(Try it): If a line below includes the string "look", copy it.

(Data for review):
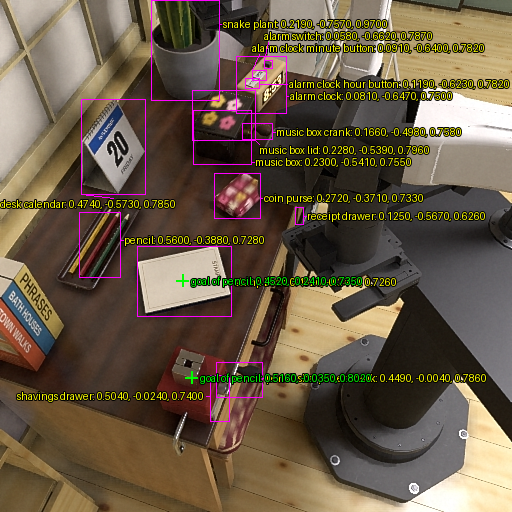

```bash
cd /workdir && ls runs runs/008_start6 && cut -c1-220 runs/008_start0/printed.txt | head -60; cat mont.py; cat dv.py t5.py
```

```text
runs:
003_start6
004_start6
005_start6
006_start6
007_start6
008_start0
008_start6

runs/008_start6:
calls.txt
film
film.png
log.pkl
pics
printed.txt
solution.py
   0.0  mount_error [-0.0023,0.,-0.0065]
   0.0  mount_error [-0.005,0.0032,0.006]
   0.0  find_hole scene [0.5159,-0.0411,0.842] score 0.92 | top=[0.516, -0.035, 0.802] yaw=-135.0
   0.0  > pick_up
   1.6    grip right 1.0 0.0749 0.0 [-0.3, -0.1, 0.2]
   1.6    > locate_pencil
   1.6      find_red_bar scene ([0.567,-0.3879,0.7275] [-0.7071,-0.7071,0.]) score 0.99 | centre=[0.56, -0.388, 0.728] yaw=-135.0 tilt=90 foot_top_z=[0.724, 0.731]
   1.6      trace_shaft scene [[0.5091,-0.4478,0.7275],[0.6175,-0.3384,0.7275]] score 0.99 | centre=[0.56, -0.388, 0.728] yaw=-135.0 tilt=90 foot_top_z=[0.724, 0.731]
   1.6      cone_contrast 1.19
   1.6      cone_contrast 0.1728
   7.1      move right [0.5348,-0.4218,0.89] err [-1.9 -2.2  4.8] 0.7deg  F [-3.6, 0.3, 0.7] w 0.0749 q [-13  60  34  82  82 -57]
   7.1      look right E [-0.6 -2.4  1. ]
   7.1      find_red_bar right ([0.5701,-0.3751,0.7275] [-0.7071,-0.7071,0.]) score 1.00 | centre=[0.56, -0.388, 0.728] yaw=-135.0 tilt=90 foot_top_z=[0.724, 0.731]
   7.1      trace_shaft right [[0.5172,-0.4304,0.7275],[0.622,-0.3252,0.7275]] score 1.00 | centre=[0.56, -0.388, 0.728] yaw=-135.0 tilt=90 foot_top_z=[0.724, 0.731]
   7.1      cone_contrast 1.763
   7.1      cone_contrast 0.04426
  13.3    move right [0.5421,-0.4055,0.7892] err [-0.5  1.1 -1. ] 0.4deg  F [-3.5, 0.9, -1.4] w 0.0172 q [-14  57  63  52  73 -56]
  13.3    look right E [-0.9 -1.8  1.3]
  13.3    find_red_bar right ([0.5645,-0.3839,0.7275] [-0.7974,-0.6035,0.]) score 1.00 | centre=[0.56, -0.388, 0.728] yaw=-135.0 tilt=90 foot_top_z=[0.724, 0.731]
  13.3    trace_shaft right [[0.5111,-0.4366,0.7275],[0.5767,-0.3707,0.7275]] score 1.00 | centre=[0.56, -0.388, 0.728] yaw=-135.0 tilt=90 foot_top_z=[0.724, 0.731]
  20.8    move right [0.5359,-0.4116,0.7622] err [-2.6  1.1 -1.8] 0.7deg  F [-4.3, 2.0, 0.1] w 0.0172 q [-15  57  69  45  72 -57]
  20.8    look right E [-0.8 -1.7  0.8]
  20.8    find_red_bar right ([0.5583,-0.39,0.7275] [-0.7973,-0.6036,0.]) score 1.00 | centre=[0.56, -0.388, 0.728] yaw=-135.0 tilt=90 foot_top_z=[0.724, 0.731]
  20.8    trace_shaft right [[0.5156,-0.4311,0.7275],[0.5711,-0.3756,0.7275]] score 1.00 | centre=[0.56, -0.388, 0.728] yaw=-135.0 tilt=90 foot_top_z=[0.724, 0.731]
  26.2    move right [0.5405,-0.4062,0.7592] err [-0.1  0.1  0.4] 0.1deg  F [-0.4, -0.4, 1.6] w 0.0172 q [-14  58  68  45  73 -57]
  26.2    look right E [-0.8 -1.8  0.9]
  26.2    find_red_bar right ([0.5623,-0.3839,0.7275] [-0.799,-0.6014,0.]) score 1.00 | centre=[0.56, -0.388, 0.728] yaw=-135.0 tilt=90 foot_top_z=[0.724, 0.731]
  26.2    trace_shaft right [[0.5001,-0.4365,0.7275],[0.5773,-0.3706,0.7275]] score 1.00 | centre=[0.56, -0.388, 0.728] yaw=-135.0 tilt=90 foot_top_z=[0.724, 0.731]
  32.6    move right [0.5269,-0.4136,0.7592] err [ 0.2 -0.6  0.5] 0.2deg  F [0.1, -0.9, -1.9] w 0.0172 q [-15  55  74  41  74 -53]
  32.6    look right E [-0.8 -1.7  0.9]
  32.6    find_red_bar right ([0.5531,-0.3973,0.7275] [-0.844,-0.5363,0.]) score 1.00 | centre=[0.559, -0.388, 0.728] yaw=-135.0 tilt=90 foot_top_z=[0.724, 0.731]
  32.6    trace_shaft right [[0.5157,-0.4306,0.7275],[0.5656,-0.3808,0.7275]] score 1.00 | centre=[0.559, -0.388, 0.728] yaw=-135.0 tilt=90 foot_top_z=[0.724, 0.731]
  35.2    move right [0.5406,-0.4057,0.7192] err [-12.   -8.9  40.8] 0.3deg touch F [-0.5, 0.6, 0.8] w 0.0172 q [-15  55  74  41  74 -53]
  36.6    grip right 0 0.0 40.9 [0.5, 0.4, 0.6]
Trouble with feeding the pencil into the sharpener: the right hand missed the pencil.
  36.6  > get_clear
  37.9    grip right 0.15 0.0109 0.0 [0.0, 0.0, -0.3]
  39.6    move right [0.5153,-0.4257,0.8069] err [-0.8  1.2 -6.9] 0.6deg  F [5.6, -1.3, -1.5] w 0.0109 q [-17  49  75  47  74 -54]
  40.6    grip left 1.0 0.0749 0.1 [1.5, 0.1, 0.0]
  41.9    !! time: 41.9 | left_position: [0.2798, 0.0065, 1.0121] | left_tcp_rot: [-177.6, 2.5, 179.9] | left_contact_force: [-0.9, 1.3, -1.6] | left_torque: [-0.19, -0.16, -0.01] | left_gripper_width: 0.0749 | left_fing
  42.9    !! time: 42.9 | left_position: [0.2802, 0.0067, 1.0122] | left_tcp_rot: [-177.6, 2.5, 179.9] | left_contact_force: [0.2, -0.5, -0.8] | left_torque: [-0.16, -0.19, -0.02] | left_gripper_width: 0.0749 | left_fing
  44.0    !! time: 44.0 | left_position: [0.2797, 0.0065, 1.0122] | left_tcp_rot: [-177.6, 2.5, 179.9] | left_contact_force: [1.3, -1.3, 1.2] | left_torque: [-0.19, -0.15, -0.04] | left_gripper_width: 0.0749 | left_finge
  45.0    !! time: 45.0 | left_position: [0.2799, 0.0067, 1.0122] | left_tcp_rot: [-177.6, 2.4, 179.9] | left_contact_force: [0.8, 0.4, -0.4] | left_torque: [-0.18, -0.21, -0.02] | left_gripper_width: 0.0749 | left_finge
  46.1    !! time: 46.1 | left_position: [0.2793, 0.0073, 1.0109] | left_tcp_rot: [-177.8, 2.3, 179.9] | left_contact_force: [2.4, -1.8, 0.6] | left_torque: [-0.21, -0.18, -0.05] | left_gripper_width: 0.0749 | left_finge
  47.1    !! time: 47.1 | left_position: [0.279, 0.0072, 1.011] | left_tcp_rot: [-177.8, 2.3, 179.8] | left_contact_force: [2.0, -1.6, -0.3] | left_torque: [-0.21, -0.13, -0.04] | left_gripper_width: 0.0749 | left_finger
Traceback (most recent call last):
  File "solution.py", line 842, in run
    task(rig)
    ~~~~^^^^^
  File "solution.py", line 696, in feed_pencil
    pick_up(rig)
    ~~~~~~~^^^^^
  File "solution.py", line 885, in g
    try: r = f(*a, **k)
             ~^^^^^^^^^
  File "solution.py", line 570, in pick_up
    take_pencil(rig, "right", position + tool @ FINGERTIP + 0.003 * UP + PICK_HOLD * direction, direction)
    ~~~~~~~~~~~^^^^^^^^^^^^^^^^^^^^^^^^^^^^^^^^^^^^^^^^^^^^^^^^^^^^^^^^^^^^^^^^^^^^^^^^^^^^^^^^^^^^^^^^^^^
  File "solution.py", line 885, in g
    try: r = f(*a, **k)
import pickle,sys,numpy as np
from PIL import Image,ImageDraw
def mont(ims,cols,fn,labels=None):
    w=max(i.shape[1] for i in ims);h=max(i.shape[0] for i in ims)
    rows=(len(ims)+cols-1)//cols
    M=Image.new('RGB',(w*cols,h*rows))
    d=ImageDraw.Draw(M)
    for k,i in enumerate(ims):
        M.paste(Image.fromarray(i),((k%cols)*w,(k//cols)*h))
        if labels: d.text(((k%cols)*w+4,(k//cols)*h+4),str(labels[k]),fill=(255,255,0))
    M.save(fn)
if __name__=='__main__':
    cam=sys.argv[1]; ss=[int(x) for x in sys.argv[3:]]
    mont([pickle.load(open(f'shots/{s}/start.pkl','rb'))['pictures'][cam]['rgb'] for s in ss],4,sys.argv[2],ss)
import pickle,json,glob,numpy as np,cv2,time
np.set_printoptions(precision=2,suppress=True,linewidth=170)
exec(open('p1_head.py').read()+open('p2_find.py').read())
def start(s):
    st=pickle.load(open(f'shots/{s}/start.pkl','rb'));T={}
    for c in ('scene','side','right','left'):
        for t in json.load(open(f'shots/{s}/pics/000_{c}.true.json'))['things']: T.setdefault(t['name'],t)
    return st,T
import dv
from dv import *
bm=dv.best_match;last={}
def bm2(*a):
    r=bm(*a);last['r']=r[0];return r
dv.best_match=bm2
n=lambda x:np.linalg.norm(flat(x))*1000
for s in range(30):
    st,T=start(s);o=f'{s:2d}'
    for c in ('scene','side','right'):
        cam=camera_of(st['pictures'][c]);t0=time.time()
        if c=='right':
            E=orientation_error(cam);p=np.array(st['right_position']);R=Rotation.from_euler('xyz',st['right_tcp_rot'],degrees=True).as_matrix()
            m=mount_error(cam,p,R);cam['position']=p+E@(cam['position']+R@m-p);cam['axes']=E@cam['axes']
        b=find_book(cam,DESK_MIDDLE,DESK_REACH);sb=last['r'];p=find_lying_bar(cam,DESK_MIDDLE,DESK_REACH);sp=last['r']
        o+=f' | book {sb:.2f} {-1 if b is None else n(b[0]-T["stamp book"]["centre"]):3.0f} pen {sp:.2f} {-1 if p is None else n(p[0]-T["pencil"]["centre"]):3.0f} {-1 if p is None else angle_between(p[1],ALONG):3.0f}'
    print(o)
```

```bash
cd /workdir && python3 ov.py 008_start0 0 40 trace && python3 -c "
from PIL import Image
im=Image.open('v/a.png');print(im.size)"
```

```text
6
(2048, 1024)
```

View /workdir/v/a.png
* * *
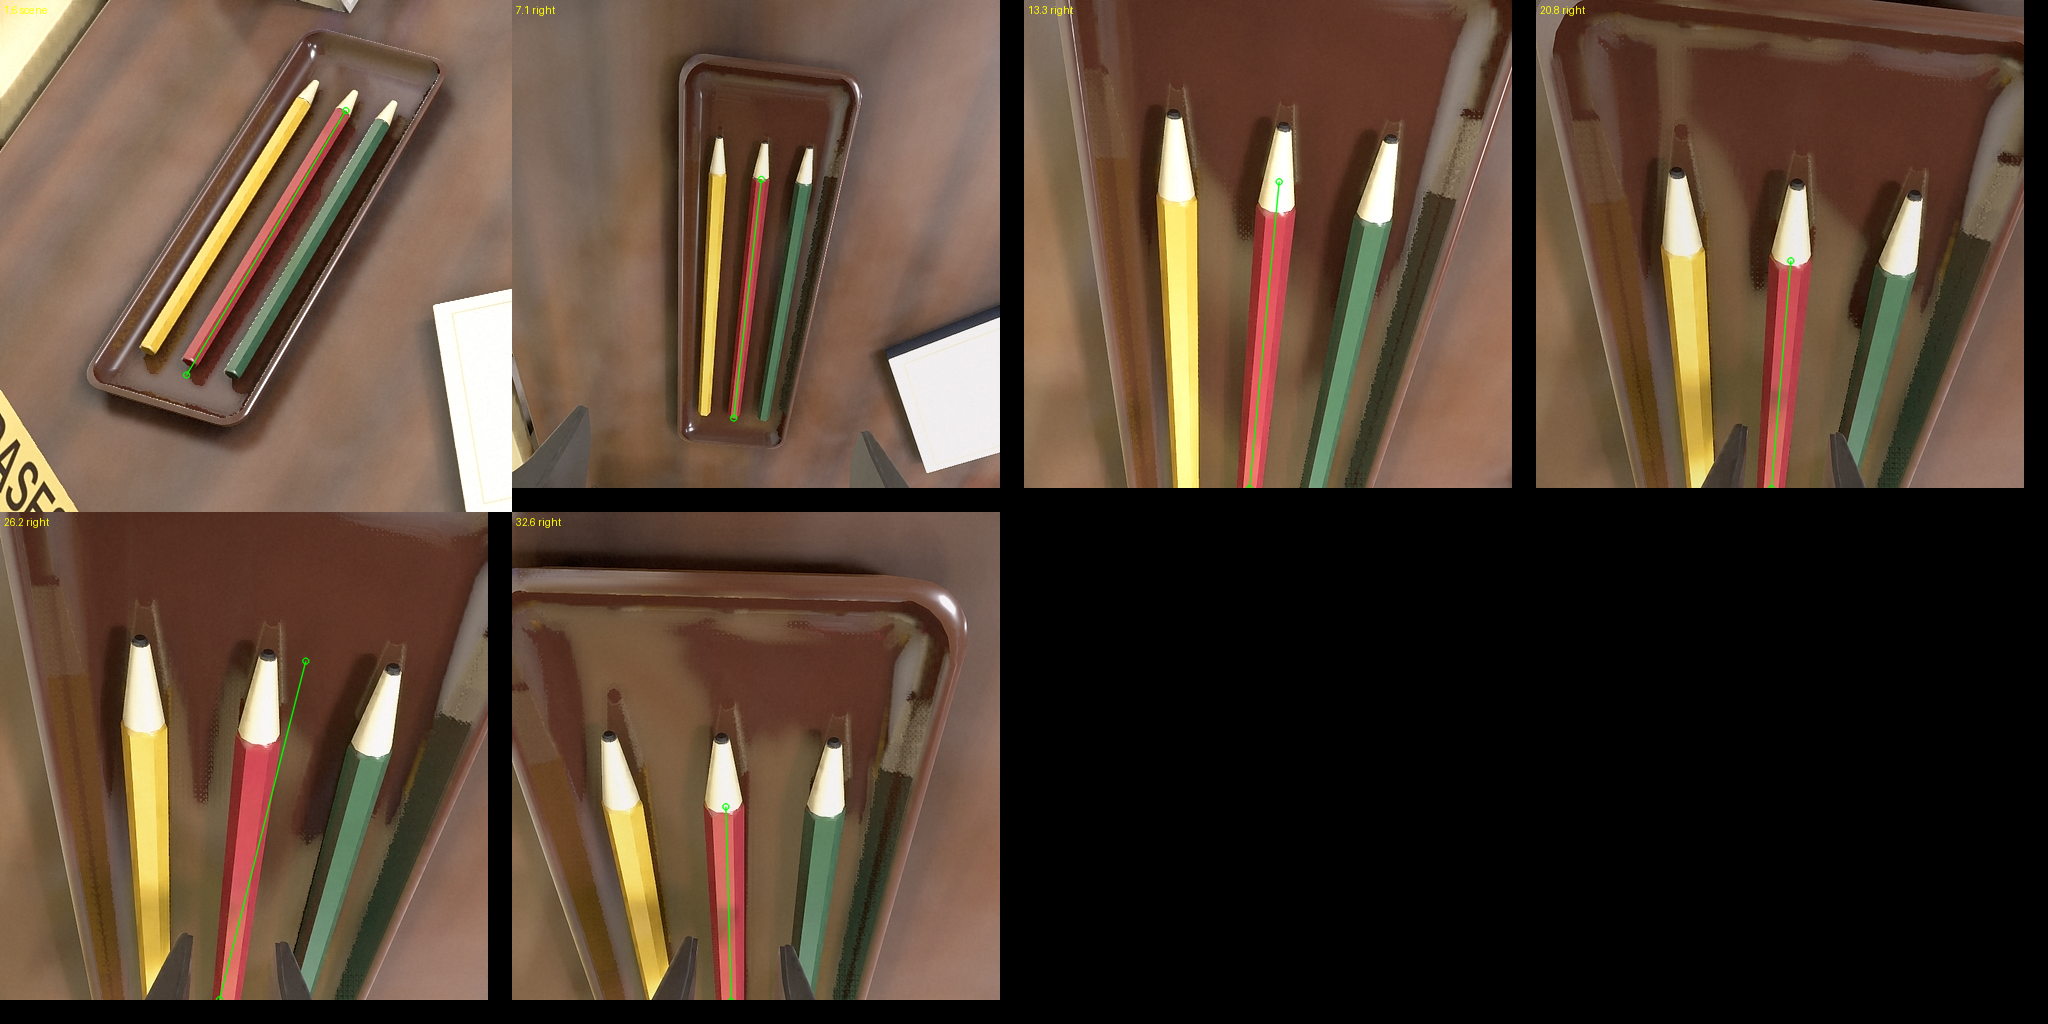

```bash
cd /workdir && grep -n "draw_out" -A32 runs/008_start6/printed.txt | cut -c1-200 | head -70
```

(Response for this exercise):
   7.1      look right E [-0.6 -2.4  1. ]
  13.3    look right E [-0.9 -1.8  1.3]
  20.8    look right E [-0.8 -1.7  0.8]
  26.2    look right E [-0.8 -1.8  0.9]
  32.6    look right E [-0.8 -1.7  0.9]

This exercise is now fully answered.